Disheartened investors bid stocks lower Tuesday after the Federal Reserve, raising interest rates for the 14th time in nearly two years, failed to give Wall Street a clear signal on when those rate hikes would end. A disappointing earnings report from Google Inc. after the close of regular trading made it likely the losses would continue when trading resumed Wednesday.

The Fed, in its statement accompanying its quarter-point increase in rates, said “some further policy firming may be needed” to keep inflation under control — leaving the door open for another hike at the next meeting in March and beyond.

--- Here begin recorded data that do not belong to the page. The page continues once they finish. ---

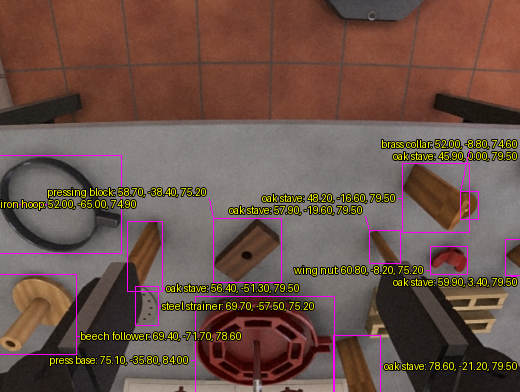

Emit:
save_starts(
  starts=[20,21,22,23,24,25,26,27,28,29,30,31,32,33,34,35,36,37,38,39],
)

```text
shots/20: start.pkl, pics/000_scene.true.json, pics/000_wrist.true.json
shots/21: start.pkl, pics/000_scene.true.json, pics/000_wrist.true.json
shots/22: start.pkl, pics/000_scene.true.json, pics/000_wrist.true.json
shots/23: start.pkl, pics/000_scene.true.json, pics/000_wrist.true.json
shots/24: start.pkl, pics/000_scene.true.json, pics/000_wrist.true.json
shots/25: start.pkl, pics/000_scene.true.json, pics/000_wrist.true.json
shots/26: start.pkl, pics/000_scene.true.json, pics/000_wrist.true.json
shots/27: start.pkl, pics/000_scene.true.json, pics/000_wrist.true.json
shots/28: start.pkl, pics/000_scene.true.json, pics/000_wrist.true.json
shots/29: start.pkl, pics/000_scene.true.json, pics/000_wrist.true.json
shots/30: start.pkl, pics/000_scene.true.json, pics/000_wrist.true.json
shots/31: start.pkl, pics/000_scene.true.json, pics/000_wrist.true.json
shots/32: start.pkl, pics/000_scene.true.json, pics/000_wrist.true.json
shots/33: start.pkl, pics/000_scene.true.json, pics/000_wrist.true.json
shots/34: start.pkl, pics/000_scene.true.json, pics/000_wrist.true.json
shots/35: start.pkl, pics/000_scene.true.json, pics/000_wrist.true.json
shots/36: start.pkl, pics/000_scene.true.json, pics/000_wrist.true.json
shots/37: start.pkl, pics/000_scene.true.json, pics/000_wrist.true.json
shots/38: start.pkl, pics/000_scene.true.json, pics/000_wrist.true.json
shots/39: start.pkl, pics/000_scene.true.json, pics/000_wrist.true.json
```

“The knee-jerk reaction was things aren’t as sure as everybody thought, but when I look at this, this is right in the middle of what my expectations were,” said Chris Johnson, manager of quantitative analysis at Schaeffer’s Investment Research in Cincinnati. “They left a rate hike in the deck here in case they need it, but that doesn’t mean more of the same.”

The Dow Jones Industrials fell 35.06, or 0.32 percent, to 10,864.86.

Broader stock indicators were modestly lower. The Standard & Poor’s 500 index lost 5.12, or 0.4 percent, to 1,280.08, and the Nasdaq composite index slipped 0.96, or 0.04 percent, to 2,305.82.

Bonds edged higher on the Fed news, with the yield on the 10-year Treasury note fell to 4.52 percent from 4.53 percent late Monday. The dollar fell against most major currencies, while gold prices rose.

Crude oil futures fell after the Organization of Petroleum Exporting Countries, meeting in Vienna, decided not to cut oil production. A barrel of light crude settled at $67.92, down 43 cents, on the New York Mercantile Exchange.

Despite continued economic uncertainty, strong corporate earnings helped the major indexes post respectable gains for the month of January. The Dow rose 1.37 percent, the S&P climbed 2.55 percent and the Nasdaq gained 4.56 percent for the month.

In other economic news, the Conference Board’s consumer confidence index for January came in at a higher-than-expected 106.3, up from 103.8 in December and better than the 105 reading predicted on Wall Street. While the index rose to its highest level in three years, the news was largely overlooked by investors preoccupied with the Fed.

Advancing issues barely outnumbered decliners on the New York Stock Exchange, where volume preliminary consoldiated volume came to 2.76 billion shares, compared with 2.34 billion traded on Monday.

The Russell 2000 index of smaller companies rose 2.33, or 0.32 percent, to 733.20.

Overseas, Japan’s Nikkei stock average rose 0.6 percent. In Europe, Britain’s FTSE 100 was down 0.34 percent, France’s CAC-40 gained 0.23 percent for the session, and Germany’s DAX index climbed 0.25 percent.